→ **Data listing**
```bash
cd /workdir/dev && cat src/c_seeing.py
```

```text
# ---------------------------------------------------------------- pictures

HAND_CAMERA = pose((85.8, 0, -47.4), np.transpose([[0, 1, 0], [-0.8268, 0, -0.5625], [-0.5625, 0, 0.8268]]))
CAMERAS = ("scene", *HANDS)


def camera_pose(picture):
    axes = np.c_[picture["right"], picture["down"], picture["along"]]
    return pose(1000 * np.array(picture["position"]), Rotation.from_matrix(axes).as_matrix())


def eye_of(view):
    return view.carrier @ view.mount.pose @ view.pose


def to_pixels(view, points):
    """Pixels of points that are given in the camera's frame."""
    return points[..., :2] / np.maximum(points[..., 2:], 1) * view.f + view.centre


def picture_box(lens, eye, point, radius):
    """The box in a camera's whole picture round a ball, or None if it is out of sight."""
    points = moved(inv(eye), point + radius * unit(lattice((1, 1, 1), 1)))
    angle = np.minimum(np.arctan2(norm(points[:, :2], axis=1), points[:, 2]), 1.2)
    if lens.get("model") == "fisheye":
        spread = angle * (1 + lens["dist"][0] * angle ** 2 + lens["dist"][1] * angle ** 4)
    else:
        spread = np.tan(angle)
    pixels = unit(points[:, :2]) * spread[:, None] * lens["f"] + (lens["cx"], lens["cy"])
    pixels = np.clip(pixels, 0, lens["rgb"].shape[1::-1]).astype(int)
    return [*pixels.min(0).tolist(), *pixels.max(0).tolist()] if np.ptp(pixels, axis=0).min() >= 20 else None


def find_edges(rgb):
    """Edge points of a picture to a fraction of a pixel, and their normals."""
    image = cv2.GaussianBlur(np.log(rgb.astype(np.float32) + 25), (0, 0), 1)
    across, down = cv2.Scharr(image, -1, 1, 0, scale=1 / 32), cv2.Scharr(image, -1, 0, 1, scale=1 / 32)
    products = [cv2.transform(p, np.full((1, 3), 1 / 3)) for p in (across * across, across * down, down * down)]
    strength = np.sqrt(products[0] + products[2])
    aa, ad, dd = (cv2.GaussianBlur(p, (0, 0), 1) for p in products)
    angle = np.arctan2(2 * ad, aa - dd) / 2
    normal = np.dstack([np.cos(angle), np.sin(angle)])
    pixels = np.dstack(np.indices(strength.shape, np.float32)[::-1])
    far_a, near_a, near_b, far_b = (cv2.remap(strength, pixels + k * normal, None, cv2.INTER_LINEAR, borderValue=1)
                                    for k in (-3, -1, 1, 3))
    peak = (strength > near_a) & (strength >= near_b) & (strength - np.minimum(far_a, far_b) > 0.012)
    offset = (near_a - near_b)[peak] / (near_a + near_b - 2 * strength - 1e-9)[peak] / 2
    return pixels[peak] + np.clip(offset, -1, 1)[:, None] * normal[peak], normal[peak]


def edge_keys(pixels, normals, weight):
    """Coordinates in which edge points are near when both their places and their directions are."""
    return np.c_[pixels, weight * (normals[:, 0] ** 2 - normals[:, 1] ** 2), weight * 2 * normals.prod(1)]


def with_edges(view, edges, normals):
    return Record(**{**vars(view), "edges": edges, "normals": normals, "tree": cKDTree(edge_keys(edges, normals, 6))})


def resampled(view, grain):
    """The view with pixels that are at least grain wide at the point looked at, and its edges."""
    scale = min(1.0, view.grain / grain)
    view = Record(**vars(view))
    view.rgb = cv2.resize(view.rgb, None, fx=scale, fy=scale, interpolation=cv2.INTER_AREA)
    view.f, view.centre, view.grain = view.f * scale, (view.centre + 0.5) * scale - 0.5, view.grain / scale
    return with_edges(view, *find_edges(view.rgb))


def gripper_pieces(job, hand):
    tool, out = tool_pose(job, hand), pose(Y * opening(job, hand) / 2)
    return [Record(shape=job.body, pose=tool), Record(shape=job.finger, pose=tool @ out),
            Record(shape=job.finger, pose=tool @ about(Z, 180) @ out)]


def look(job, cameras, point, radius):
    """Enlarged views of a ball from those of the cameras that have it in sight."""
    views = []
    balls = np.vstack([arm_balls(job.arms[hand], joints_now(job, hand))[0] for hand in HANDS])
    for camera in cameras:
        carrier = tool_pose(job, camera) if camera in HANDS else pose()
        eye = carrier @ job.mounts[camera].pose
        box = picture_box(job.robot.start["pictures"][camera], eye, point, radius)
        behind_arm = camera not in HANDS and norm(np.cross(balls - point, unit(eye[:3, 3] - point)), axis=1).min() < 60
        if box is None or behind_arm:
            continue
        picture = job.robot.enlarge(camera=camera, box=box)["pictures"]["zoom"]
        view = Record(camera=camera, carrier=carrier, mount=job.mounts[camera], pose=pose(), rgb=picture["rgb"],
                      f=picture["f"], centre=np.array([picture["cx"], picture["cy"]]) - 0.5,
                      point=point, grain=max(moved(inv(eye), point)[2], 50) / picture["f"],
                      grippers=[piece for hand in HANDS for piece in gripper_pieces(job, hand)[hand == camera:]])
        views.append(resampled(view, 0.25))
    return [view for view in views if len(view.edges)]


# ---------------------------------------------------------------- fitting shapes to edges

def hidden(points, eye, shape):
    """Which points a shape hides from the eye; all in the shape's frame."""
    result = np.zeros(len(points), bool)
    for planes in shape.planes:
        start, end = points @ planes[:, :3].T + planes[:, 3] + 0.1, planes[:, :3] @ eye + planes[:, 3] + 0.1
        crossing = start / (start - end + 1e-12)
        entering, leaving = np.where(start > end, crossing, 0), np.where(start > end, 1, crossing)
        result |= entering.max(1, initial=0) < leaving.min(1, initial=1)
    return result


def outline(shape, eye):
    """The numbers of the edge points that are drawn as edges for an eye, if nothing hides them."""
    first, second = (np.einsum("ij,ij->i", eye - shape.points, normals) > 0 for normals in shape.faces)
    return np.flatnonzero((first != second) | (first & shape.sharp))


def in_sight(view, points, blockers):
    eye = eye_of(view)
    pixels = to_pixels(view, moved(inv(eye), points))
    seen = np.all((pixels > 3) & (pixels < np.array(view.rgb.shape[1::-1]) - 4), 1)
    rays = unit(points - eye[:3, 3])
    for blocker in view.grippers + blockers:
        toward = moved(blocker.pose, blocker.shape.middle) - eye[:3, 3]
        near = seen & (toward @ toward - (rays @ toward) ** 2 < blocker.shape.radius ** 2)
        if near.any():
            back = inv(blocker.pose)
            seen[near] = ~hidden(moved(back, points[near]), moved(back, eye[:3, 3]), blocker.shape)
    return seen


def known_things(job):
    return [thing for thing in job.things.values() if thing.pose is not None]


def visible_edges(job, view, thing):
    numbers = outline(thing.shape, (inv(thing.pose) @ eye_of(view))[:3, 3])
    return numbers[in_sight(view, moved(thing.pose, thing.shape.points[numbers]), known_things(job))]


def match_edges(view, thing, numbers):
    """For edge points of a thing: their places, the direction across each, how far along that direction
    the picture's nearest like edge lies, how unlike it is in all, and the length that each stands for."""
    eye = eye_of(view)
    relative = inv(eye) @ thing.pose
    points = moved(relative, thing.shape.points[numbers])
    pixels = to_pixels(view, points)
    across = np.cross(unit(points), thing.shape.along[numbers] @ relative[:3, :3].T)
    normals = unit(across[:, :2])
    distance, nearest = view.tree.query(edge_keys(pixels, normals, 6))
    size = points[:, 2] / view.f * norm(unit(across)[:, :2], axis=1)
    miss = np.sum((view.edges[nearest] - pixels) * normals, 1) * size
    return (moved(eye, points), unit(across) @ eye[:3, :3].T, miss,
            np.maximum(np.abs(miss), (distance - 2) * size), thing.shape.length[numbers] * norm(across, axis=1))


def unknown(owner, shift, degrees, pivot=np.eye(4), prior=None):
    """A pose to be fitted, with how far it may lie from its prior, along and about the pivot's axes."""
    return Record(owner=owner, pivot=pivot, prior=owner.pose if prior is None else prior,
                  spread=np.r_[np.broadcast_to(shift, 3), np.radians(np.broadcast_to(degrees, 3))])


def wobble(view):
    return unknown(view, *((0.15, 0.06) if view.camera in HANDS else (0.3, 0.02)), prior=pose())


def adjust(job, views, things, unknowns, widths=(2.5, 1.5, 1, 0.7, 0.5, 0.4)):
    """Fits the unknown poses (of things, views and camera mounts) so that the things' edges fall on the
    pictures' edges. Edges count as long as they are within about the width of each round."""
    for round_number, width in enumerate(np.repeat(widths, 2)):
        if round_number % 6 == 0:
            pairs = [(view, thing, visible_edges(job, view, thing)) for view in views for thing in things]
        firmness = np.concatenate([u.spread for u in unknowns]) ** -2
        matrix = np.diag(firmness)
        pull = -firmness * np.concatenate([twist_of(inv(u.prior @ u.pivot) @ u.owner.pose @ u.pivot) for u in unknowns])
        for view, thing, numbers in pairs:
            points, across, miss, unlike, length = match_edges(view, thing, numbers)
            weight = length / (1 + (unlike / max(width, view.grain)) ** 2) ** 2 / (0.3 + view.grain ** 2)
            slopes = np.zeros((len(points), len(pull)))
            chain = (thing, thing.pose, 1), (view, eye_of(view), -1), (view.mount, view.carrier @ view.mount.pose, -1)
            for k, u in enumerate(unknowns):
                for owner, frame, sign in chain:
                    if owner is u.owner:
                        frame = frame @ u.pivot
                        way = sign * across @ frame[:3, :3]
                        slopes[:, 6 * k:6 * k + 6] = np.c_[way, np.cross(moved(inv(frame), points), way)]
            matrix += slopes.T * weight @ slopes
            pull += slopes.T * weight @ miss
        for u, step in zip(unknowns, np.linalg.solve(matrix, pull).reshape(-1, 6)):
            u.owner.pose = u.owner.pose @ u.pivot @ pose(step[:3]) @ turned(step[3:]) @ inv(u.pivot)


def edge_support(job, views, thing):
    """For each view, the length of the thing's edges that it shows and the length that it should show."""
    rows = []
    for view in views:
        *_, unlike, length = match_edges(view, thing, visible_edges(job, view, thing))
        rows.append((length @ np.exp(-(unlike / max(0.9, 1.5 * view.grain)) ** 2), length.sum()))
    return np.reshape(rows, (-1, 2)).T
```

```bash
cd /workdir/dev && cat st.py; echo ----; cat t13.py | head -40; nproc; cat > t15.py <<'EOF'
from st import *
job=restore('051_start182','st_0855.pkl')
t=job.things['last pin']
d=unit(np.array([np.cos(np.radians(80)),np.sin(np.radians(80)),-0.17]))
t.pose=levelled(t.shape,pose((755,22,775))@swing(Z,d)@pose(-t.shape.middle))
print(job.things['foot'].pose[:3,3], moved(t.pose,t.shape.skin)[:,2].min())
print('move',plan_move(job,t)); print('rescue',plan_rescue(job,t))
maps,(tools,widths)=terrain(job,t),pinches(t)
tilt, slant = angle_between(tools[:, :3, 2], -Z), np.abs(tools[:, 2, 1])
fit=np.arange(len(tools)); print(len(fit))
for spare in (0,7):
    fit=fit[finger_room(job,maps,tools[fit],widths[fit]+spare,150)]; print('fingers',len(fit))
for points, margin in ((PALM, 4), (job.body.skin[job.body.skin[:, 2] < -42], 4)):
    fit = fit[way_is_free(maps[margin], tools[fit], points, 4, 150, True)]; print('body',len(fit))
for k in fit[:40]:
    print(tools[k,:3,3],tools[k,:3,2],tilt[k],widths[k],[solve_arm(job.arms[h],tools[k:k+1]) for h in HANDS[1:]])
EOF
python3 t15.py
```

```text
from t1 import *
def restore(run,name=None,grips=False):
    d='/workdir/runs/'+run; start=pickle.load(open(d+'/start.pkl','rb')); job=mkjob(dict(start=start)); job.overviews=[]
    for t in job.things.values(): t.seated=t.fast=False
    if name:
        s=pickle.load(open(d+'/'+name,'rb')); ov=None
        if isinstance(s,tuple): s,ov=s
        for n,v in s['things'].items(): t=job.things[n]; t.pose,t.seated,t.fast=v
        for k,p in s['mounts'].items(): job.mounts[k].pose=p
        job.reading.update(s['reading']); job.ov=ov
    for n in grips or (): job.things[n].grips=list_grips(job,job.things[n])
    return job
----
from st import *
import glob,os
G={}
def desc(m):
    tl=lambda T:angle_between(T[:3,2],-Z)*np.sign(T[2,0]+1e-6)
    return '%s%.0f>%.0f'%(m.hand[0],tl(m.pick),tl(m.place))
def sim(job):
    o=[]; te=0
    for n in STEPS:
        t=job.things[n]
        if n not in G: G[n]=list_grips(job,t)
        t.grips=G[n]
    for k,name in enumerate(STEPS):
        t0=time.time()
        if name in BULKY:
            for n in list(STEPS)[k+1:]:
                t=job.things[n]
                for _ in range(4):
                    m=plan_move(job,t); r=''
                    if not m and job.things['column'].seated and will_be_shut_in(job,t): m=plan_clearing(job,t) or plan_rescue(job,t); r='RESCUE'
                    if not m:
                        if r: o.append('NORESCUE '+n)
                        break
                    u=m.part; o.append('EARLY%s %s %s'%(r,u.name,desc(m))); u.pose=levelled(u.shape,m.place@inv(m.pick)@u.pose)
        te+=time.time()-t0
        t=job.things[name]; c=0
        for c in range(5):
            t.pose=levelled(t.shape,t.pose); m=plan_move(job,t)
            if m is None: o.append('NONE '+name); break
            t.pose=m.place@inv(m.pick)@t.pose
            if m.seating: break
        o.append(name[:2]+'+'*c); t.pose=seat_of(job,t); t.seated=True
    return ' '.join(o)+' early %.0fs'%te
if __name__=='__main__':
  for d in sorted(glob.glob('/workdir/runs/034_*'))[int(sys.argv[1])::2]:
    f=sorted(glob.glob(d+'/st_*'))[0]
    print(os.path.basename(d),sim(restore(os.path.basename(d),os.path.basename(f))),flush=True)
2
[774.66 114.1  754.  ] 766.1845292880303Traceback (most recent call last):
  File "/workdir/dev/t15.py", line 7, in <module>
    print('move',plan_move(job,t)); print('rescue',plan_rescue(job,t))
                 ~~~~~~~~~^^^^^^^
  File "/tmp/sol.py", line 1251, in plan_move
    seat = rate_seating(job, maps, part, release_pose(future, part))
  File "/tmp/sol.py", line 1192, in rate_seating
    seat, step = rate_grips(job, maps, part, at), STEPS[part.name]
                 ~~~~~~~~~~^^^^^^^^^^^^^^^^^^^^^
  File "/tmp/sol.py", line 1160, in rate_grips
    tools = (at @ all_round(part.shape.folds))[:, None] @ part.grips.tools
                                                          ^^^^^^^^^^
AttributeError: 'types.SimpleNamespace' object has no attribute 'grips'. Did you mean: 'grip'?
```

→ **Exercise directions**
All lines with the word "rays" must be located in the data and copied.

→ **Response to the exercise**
    rays = unit(points - eye[:3, 3])
        near = seen & (toward @ toward - (rays @ toward) ** 2 < blocker.shape.radius ** 2)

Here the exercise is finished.